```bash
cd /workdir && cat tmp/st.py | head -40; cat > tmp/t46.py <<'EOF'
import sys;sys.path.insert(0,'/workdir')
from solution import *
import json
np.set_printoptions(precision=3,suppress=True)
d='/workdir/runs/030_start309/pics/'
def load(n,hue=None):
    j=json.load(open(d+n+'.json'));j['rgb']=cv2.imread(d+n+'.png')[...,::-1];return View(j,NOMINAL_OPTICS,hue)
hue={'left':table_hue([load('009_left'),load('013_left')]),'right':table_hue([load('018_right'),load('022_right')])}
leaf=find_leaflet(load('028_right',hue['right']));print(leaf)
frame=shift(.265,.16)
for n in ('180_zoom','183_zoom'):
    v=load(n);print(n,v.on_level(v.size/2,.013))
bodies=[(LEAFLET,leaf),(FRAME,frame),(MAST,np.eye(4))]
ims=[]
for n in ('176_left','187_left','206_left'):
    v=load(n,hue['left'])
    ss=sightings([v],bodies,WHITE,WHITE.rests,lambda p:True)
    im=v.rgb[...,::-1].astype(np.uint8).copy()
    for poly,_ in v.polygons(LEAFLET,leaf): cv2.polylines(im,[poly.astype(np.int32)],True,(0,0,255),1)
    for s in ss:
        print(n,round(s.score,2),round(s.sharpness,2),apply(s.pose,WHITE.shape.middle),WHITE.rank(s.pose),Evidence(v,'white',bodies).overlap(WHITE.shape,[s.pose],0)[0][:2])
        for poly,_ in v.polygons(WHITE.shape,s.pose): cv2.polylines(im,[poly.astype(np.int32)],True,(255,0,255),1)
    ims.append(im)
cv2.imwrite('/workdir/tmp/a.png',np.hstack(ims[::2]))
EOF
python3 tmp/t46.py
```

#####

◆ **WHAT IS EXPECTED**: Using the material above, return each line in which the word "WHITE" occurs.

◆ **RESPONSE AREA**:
    ss=sightings([v],bodies,WHITE,WHITE.rests,lambda p:True)
        print(n,round(s.score,2),round(s.sharpness,2),apply(s.pose,WHITE.shape.middle),WHITE.rank(s.pose),Evidence(v,'white',bodies).overlap(WHITE.shape,[s.pose],0)[0][:2])
        for poly,_ in v.polygons(WHITE.shape,s.pose): cv2.polylines(im,[poly.astype(np.int32)],True,(255,0,255),1)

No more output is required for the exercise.